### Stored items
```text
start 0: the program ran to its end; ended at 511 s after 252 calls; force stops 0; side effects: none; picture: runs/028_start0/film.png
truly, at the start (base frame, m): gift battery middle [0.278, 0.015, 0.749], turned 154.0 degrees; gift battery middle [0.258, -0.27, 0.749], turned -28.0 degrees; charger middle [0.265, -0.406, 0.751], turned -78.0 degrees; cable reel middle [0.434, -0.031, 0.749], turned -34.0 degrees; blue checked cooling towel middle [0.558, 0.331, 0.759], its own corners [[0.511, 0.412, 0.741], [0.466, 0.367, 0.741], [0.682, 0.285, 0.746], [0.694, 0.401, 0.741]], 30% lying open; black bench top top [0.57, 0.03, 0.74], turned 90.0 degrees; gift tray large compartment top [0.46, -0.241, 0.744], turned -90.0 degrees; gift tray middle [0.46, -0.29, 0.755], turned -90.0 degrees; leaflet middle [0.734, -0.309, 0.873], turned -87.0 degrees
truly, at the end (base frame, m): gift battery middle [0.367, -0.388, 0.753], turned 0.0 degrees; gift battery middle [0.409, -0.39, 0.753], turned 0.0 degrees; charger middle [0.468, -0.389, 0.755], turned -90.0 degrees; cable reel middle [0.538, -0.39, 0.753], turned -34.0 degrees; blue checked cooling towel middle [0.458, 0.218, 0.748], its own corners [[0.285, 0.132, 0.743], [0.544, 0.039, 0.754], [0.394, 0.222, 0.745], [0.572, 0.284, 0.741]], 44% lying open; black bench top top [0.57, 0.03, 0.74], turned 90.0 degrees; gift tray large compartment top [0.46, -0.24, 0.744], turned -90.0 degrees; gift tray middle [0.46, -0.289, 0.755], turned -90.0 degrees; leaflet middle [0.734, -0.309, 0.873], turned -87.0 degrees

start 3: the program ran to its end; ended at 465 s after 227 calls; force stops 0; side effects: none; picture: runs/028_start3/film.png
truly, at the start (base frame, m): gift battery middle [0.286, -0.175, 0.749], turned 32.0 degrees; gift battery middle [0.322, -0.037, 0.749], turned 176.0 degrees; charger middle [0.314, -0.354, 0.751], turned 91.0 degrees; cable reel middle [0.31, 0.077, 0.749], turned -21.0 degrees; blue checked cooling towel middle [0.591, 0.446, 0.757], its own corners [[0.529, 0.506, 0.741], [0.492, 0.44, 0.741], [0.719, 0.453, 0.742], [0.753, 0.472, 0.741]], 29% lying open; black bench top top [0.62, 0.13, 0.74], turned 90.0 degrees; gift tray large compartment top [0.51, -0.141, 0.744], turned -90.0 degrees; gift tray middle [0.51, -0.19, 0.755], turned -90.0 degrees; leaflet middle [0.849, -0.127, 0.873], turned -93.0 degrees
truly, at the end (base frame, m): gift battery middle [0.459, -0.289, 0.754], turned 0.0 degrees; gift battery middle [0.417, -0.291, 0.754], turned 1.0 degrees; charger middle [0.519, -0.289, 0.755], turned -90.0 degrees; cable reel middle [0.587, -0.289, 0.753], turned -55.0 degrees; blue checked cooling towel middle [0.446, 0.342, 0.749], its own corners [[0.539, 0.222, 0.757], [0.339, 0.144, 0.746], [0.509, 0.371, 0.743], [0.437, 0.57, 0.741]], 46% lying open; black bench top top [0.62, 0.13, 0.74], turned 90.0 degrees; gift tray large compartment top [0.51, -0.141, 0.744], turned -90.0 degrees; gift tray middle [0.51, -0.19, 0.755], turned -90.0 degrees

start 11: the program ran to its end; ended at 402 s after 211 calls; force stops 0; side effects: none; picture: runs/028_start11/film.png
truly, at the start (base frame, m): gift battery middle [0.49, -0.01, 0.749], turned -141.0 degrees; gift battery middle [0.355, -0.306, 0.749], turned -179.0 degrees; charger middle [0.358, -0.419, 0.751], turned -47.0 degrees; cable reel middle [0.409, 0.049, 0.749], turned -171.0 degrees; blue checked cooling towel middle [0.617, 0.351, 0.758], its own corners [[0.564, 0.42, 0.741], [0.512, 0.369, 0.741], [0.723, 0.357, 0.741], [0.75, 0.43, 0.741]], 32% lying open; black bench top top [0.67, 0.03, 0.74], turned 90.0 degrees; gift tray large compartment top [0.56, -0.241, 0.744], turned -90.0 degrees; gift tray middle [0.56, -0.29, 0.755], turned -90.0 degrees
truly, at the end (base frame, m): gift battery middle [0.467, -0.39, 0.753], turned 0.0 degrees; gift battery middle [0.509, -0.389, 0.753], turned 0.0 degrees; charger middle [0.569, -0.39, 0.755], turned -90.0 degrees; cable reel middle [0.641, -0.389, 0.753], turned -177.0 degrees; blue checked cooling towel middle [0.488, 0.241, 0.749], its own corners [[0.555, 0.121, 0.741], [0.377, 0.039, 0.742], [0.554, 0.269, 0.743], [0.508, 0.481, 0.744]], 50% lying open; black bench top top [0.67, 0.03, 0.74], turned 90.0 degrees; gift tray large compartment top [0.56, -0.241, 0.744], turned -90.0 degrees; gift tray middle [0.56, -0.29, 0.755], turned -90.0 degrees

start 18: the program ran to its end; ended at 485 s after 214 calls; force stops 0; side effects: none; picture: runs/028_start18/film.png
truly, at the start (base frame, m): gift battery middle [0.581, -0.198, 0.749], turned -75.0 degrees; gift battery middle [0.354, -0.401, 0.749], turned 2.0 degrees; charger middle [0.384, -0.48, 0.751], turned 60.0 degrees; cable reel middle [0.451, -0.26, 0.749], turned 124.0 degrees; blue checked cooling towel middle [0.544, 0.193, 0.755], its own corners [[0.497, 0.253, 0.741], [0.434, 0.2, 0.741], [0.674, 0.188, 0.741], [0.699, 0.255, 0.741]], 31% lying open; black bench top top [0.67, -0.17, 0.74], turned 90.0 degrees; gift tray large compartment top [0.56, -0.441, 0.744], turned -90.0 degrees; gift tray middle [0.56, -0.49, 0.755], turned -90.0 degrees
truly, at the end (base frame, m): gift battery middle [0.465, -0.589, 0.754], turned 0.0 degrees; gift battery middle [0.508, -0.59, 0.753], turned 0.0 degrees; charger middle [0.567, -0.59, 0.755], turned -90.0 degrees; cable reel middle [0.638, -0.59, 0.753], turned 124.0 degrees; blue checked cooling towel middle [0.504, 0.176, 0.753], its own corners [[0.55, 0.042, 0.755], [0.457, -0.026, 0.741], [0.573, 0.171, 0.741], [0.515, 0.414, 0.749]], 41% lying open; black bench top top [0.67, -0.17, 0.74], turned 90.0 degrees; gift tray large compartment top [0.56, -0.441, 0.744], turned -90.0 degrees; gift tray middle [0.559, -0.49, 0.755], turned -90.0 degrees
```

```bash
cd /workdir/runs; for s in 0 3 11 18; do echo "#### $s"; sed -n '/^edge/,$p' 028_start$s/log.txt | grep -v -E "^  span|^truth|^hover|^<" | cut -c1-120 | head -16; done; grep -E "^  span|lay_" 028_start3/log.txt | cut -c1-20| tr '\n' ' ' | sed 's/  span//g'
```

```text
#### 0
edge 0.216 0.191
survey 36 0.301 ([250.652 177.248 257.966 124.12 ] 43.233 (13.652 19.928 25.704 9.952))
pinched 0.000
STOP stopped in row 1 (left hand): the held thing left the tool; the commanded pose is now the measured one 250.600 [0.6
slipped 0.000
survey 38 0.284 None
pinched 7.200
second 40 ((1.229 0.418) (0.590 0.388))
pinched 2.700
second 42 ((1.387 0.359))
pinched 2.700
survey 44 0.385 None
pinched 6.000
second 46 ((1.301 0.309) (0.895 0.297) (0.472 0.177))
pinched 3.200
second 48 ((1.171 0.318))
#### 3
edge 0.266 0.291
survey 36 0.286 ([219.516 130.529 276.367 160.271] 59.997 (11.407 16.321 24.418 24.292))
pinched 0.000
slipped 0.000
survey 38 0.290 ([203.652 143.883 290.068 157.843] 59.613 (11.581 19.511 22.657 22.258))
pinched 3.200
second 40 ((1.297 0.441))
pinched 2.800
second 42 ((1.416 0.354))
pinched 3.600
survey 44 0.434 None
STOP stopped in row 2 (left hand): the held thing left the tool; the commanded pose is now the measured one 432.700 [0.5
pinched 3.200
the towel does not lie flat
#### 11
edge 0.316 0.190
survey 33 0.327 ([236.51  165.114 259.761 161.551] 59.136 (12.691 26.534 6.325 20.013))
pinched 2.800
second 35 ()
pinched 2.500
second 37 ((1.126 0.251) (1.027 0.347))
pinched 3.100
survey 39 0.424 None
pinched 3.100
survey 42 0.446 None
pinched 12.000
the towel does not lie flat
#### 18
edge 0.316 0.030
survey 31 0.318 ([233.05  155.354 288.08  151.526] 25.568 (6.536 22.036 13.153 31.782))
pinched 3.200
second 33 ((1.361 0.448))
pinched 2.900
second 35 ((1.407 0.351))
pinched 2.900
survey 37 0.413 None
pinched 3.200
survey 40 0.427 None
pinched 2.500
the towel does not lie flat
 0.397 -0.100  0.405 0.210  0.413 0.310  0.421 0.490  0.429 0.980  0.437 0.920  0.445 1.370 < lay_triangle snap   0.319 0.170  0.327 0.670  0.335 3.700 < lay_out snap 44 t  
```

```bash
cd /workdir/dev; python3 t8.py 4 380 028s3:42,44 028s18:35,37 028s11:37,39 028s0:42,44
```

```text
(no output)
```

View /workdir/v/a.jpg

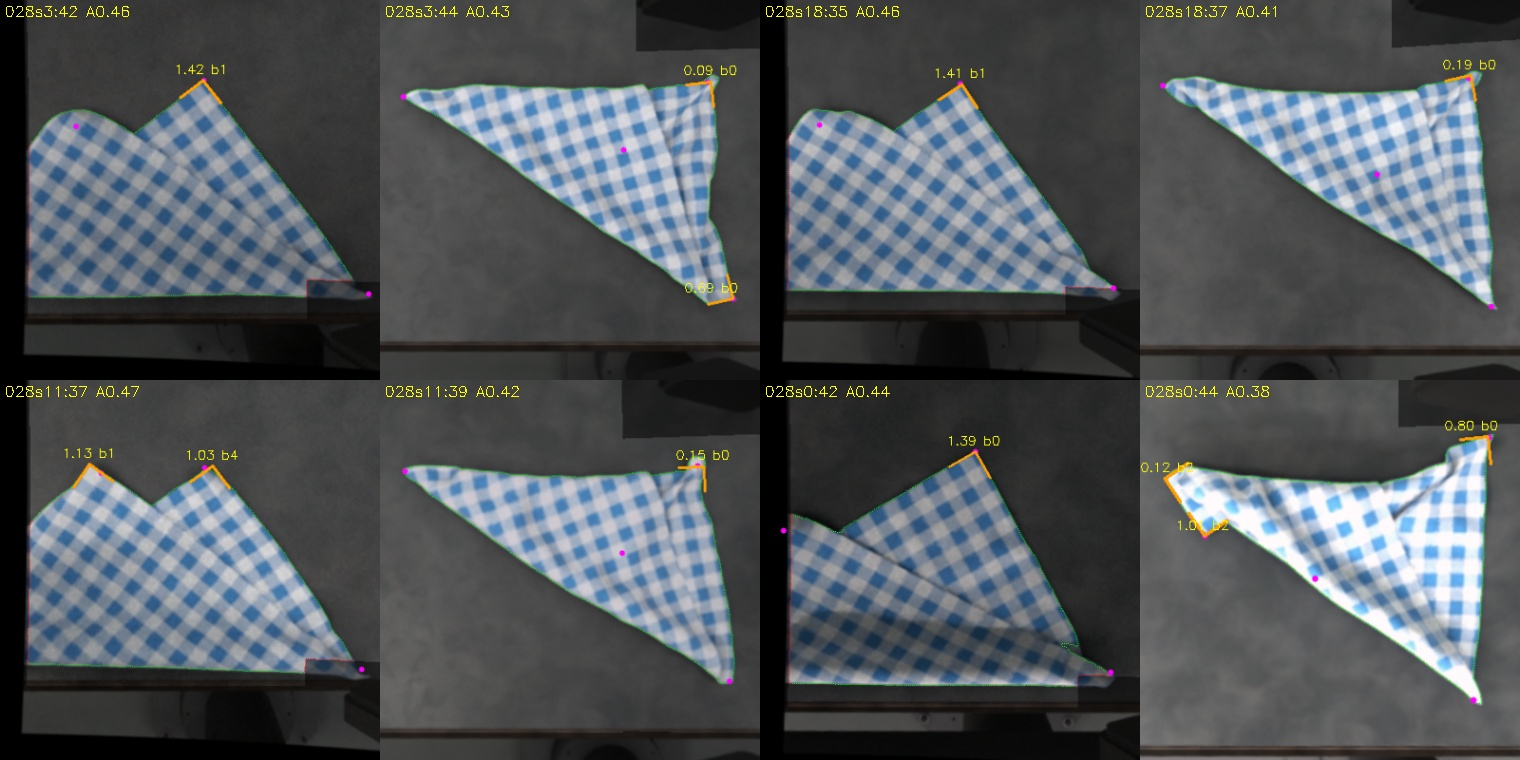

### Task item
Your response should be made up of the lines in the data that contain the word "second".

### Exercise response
second 40 ((1.229 0.418) (0.590 0.388))
second 42 ((1.387 0.359))
second 46 ((1.301 0.309) (0.895 0.297) (0.472 0.177))
second 48 ((1.171 0.318))
second 40 ((1.297 0.441))
second 42 ((1.416 0.354))
second 35 ()
second 37 ((1.126 0.251) (1.027 0.347))
second 33 ((1.361 0.448))
second 35 ((1.407 0.351))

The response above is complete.